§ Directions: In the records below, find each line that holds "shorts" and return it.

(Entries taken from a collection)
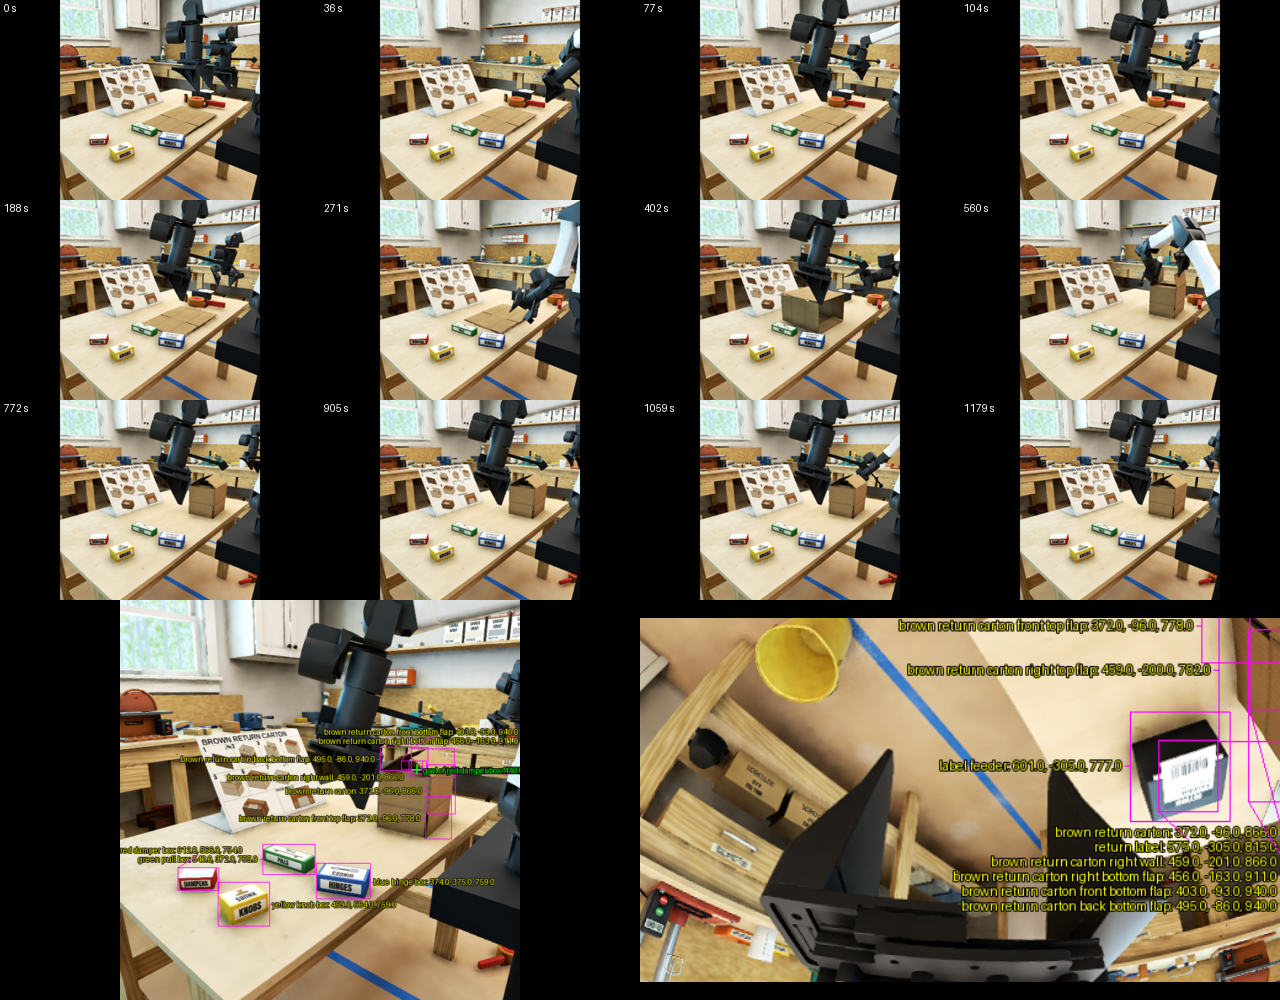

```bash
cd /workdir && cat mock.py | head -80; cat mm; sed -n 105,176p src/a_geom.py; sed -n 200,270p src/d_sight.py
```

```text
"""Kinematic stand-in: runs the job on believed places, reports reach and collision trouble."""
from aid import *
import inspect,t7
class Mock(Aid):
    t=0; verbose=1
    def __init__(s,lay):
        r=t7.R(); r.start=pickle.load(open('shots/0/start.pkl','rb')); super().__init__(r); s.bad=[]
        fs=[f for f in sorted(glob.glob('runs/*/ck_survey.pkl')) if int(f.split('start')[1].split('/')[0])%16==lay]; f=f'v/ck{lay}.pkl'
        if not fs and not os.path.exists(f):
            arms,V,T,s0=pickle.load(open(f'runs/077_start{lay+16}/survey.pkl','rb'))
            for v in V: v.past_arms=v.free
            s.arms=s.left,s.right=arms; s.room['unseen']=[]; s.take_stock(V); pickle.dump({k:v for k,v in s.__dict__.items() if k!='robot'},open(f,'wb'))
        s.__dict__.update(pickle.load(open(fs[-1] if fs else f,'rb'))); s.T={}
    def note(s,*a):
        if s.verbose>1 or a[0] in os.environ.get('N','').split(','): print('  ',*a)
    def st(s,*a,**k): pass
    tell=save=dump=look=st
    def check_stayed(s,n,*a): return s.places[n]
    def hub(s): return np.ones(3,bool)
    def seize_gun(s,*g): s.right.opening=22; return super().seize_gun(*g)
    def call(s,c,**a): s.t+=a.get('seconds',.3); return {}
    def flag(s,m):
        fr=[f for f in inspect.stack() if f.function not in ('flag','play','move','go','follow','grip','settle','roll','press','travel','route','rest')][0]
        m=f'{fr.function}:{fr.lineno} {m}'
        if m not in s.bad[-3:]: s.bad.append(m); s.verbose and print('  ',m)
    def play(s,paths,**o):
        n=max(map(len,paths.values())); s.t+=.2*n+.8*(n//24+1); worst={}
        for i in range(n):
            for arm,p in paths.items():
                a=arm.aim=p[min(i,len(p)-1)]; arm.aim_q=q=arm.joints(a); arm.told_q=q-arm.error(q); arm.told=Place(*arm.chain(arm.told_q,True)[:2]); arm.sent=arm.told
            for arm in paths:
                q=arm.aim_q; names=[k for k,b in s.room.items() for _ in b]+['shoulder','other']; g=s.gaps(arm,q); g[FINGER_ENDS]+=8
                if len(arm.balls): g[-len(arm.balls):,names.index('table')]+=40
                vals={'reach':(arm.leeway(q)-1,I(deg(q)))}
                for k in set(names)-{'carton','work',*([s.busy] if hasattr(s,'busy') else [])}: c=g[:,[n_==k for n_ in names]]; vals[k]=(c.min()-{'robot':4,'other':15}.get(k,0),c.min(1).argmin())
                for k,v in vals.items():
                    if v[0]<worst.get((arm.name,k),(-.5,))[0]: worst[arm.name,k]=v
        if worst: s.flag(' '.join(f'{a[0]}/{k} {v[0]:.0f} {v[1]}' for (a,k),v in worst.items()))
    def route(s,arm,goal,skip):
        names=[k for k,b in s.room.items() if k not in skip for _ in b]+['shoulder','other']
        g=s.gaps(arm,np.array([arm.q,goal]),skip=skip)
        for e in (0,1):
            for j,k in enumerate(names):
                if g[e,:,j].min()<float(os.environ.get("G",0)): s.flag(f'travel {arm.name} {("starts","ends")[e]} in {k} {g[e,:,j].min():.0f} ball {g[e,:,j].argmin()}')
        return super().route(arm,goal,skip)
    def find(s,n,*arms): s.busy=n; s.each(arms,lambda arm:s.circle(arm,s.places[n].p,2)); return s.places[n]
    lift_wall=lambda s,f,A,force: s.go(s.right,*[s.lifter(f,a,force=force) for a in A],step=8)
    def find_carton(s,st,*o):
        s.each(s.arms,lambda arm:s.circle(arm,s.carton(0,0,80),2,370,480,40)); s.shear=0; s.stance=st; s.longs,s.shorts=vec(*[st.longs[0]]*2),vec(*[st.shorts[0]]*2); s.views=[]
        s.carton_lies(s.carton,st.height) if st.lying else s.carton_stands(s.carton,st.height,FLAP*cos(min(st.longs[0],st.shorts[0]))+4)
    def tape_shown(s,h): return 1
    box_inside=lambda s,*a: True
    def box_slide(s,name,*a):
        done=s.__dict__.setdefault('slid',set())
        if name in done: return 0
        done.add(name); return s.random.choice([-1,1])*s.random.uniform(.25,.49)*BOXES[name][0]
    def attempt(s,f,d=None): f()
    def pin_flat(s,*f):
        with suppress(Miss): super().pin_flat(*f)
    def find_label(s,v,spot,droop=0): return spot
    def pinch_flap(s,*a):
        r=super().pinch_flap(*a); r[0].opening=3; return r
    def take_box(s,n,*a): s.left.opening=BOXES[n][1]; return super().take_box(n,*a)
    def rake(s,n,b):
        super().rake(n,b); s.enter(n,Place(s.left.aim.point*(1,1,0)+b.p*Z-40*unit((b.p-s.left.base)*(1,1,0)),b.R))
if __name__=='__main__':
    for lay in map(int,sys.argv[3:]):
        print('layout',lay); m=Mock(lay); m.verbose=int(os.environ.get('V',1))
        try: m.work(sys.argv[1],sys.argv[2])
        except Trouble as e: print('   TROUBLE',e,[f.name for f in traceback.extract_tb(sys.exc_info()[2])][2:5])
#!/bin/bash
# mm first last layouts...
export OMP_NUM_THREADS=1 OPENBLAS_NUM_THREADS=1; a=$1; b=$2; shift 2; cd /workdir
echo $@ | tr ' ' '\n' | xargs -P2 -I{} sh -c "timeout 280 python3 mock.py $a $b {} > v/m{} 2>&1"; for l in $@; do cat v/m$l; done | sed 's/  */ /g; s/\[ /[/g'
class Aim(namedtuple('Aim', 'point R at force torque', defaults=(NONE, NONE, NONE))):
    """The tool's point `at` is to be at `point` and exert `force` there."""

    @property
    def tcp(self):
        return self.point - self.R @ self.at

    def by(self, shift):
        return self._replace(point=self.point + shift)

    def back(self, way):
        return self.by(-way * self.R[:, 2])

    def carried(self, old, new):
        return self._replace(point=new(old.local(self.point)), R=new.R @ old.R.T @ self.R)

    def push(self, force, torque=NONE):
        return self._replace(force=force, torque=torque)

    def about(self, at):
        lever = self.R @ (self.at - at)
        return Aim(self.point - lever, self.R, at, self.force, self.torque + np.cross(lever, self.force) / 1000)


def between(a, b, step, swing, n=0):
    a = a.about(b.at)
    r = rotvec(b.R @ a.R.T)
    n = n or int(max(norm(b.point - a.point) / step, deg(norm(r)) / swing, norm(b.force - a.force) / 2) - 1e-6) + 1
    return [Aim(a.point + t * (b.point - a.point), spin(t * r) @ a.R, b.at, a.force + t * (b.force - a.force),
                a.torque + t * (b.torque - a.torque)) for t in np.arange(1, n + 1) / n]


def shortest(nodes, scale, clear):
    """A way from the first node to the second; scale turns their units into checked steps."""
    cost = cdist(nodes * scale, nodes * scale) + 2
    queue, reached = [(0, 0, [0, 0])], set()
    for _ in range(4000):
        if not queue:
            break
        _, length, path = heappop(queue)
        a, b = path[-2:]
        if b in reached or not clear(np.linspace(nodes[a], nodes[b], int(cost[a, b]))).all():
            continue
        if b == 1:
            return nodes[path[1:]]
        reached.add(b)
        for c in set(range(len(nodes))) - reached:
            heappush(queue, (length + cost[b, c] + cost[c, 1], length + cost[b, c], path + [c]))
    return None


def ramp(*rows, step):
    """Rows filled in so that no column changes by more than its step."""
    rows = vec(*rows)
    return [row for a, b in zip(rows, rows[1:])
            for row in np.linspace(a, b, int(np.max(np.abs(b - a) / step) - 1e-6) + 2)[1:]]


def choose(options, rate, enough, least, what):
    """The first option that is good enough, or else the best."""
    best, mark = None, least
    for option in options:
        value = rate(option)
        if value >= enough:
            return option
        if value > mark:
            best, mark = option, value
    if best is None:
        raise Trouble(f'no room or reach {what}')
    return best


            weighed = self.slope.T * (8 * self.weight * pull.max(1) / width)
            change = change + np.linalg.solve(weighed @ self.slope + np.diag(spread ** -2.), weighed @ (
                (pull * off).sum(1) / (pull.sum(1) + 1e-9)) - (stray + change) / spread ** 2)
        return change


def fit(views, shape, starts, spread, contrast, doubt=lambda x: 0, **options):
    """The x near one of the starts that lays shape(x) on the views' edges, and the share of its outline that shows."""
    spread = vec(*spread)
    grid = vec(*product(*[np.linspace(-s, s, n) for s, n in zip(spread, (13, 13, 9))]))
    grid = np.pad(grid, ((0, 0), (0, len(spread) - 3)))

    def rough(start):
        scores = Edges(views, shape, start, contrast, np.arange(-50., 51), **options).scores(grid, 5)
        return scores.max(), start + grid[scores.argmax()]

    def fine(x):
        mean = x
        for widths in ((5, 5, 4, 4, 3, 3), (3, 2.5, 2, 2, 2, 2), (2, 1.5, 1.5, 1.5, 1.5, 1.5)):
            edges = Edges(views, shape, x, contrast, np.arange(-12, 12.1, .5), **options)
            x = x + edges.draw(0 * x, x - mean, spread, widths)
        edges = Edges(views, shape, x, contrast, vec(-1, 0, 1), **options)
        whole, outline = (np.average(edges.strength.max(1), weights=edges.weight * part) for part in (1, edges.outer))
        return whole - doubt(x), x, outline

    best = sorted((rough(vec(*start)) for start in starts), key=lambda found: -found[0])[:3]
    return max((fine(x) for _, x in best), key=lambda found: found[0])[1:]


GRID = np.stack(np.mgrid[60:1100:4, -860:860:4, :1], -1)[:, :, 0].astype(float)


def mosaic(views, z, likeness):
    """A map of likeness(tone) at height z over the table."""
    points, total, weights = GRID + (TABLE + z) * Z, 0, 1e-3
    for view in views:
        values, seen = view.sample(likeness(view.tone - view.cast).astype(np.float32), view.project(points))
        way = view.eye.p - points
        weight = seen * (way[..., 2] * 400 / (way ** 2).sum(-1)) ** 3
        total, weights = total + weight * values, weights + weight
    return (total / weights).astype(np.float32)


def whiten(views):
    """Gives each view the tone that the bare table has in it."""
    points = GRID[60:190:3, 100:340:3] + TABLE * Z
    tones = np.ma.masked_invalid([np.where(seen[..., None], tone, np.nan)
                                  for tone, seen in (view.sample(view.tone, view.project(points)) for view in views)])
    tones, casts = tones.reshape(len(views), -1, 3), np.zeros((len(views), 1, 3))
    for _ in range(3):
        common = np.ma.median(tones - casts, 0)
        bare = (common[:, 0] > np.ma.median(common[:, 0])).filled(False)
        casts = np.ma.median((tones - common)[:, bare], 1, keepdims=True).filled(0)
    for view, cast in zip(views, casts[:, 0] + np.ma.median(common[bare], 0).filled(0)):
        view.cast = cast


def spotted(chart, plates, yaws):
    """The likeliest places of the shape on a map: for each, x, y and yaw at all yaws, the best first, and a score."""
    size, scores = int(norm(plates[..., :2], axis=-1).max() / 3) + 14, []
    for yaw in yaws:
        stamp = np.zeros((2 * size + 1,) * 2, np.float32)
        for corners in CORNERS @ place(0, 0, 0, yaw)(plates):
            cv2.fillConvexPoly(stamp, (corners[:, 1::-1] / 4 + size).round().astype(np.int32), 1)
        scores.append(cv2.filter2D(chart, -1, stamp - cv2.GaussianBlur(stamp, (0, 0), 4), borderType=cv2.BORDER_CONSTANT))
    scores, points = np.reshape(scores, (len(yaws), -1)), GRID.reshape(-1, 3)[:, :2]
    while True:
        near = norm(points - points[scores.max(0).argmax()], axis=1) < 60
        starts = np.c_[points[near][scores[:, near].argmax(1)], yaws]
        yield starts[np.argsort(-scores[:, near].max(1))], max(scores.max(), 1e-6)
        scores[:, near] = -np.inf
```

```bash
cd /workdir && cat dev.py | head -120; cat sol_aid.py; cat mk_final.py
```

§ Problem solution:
        s.each(s.arms,lambda arm:s.circle(arm,s.carton(0,0,80),2,370,480,40)); s.shear=0; s.stance=st; s.longs,s.shorts=vec(*[st.longs[0]]*2),vec(*[st.shorts[0]]*2); s.views=[]
        s.carton_lies(s.carton,st.height) if st.lying else s.carton_stands(s.carton,st.height,FLAP*cos(min(st.longs[0],st.shorts[0]))+4)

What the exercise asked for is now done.